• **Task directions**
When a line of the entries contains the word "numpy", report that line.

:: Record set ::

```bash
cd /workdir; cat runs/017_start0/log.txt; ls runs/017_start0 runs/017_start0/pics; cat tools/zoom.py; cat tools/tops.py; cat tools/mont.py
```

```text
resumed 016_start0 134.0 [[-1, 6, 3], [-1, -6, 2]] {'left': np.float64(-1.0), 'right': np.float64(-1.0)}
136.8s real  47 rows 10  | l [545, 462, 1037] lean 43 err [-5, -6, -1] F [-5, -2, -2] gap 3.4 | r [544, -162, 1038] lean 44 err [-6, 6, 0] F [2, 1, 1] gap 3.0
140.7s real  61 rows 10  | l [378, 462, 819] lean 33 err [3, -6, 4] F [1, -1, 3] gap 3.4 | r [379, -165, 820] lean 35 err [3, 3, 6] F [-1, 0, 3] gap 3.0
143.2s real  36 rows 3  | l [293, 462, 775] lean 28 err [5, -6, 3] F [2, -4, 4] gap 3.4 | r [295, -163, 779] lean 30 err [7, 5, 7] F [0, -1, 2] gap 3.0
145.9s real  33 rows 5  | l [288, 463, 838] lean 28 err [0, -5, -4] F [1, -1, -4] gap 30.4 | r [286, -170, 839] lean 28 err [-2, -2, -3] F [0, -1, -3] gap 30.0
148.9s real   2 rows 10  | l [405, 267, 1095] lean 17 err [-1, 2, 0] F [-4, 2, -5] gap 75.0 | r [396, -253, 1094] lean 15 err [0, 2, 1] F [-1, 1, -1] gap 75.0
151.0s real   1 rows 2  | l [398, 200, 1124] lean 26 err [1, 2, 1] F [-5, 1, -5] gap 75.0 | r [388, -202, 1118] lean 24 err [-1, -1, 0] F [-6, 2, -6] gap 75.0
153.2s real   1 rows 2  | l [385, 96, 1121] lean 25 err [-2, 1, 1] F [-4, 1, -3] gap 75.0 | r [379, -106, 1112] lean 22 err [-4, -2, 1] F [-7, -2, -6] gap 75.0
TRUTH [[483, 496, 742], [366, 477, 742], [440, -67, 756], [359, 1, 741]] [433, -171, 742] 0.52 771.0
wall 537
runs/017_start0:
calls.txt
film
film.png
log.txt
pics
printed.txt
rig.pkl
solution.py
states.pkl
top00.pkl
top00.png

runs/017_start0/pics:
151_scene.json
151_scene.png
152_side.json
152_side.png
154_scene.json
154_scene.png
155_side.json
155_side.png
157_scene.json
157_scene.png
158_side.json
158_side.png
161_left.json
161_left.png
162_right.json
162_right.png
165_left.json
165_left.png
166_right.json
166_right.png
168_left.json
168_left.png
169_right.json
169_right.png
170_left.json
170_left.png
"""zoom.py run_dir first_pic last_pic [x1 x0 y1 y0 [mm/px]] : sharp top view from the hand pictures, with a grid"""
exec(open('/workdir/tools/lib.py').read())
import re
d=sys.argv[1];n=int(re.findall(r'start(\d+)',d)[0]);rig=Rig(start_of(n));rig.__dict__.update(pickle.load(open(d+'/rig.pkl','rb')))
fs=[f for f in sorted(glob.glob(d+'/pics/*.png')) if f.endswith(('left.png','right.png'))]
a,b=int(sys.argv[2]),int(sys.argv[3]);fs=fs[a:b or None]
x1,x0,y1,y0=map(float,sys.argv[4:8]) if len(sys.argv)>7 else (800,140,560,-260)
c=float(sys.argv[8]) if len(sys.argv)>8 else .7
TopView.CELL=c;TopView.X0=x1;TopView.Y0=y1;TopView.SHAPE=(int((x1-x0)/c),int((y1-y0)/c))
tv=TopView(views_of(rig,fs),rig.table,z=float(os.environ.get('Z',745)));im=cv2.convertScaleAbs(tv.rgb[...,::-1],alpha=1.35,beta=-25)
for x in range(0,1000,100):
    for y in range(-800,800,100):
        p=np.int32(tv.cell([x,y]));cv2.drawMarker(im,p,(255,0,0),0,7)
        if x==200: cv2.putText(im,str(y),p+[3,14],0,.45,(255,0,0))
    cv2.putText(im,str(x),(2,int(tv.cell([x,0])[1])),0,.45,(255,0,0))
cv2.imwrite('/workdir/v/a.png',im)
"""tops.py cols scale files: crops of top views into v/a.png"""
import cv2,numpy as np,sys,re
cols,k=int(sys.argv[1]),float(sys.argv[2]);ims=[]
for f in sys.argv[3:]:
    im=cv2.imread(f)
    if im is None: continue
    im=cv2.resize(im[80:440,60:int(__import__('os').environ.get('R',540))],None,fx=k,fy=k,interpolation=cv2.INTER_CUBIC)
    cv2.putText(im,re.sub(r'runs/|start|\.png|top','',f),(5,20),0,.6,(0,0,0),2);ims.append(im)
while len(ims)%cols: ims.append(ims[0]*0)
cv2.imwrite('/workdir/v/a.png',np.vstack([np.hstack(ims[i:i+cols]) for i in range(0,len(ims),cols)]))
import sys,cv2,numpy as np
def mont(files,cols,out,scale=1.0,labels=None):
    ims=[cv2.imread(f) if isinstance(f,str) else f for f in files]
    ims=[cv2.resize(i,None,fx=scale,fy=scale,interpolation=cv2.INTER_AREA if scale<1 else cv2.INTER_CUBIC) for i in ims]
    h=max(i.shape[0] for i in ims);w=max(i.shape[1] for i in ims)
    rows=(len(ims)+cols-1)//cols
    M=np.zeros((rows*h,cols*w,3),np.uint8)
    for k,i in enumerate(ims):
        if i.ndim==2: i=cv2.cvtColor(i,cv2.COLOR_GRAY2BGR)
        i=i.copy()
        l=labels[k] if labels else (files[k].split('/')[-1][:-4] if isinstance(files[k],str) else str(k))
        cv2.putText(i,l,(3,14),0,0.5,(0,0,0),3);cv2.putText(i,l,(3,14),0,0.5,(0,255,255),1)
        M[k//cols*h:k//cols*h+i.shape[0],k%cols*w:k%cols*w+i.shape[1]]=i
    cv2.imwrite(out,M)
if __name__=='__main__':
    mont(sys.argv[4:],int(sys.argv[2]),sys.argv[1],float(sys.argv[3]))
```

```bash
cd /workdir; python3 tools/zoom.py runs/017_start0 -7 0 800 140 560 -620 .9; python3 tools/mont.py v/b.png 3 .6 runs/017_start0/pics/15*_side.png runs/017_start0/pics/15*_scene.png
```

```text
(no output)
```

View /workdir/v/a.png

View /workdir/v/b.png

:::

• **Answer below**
import cv2,numpy as np,sys,re
import sys,cv2,numpy as np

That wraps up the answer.